От такого предложения Инга Херманссон воспламенилась.
— Но давай договоримся, Симон: если мы победим, деньги ты оставишь себе.
— Ну, в таком случае половину. Но сейчас, раз уж мы об этом заговорили, мне нужно вспахать побольше пространства на полях. В этом году я хочу начать заниматься органическим земледелием. А еще я хотел предложить поставить в огороде у грядок с приправами несколько скамеек, чтобы наши постояльцы могли там посидеть. Летом там так чудесно пахнет… Можем давать им с собой наши приправы — мы используем далеко не всё, что выращиваем.
Похоже, Инга Херманссон была потрясена тем, что Симон за один раз сказал так много слов.
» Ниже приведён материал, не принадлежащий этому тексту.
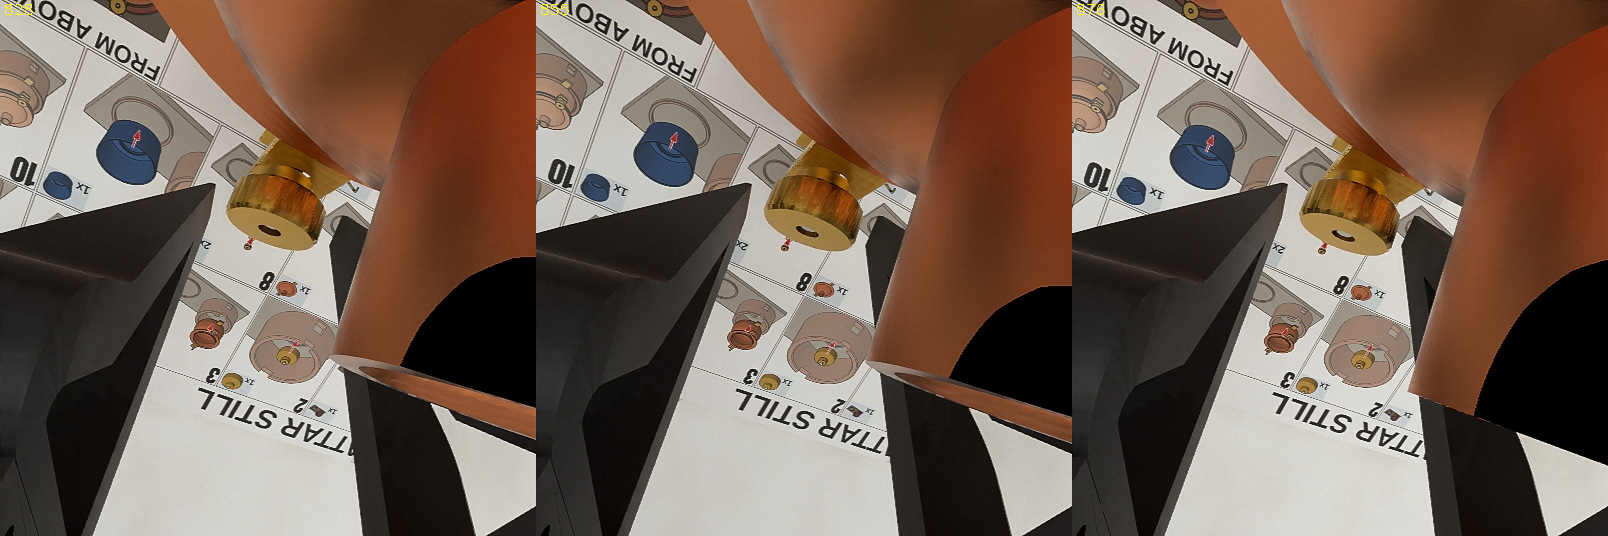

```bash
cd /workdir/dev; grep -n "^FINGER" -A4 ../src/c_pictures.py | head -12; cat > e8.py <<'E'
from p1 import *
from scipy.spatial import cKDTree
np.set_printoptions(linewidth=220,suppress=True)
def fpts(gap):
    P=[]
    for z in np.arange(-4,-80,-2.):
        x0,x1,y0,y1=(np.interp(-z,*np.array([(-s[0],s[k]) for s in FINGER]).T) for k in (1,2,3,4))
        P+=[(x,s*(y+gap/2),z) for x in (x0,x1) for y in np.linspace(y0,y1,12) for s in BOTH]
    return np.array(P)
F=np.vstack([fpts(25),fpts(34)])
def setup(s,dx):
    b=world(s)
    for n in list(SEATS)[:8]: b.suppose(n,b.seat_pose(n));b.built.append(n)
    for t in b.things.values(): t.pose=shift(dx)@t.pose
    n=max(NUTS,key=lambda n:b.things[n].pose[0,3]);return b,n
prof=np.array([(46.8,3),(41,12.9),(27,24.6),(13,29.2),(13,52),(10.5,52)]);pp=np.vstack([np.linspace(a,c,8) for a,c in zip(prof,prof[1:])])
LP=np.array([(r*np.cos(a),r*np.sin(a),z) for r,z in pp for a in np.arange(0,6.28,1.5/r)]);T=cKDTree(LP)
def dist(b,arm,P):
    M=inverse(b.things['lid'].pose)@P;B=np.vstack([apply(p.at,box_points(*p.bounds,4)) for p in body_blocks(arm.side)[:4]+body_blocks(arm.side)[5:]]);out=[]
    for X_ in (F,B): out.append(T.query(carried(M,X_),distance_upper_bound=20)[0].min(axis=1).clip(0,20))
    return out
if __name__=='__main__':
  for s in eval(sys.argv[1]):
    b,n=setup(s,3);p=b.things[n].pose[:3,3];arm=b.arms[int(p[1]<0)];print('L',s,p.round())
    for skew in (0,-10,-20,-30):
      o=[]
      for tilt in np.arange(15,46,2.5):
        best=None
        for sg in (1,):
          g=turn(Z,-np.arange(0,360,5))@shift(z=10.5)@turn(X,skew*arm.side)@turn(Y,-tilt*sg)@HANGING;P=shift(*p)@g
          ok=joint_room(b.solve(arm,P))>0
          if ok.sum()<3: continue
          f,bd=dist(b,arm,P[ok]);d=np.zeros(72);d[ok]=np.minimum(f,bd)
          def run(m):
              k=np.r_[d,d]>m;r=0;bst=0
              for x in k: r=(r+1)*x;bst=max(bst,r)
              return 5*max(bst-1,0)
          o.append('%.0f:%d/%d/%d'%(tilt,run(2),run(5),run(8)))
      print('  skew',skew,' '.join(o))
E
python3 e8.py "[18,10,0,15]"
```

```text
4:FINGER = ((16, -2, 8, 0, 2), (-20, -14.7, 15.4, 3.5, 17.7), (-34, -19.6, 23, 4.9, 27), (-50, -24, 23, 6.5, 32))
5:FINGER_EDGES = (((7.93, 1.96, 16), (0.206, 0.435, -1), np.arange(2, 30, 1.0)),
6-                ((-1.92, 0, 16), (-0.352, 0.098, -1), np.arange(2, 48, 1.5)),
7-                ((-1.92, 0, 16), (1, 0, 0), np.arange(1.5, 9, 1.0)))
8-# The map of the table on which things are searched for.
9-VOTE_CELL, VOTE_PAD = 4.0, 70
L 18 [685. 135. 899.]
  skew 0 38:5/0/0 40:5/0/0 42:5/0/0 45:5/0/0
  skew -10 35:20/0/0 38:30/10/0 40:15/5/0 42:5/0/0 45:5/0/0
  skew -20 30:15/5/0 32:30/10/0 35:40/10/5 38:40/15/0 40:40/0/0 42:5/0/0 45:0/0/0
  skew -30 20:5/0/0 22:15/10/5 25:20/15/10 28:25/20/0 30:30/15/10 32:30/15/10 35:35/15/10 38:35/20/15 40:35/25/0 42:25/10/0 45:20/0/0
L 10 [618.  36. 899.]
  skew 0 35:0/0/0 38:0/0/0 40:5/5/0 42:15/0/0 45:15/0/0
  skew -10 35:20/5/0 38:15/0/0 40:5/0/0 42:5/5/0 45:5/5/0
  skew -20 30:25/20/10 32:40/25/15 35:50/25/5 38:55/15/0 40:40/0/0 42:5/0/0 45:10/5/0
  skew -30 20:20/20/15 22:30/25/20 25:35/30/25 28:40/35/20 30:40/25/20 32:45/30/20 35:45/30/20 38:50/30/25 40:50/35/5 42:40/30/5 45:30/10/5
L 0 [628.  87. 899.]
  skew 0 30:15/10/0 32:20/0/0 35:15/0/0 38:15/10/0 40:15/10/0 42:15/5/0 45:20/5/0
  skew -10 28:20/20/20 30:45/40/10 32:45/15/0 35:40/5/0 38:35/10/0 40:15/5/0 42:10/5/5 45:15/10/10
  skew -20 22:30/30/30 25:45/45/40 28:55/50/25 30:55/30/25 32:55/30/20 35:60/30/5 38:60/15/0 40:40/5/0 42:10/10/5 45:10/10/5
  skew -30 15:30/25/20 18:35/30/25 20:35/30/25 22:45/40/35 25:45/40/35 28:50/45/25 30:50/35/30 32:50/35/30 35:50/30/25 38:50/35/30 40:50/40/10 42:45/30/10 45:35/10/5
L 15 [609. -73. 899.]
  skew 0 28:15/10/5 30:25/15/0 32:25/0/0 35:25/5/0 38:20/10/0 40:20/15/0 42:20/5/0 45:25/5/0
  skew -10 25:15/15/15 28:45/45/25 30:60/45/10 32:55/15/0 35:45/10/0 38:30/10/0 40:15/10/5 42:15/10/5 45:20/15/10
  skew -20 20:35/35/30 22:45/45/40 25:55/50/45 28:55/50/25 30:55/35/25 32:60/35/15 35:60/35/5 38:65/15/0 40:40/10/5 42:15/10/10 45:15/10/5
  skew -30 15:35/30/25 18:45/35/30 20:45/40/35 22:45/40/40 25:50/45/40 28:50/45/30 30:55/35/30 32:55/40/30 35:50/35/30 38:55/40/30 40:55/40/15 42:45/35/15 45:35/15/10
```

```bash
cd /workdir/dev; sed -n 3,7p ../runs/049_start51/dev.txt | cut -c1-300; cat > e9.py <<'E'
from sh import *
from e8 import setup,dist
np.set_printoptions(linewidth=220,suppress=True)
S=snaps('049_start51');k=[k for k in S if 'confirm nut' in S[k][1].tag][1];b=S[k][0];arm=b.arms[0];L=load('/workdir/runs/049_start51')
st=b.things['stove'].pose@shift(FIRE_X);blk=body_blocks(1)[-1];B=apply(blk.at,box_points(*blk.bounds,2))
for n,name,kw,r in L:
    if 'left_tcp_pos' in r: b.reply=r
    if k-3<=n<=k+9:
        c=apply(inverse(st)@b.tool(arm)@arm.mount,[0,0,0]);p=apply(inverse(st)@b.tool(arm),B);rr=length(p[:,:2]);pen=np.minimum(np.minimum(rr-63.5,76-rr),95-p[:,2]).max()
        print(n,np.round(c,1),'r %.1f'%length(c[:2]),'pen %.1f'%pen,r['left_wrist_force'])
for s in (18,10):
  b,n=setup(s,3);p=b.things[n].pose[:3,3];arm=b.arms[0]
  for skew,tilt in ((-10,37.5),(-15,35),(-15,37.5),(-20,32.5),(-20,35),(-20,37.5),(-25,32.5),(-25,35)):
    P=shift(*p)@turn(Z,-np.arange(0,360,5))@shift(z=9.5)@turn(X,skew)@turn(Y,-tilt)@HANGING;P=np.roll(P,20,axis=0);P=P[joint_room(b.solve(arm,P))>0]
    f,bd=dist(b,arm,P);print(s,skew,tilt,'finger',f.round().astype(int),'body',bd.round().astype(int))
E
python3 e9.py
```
— Как мне повезло, что я нашла тебя!
Позднее в тот день позвонила мать Симона, прочитавшая статью о нем. Поначалу он даже не узнал ее голос, поскольку ни разу не разговаривал с ней с тех пор, как уехал из дома. Только посылал пару раз рождественские открыточки — с санями и оленями, без религиозной символики. Голос матери звучал мягко и задушевно, не так резко, как обычно.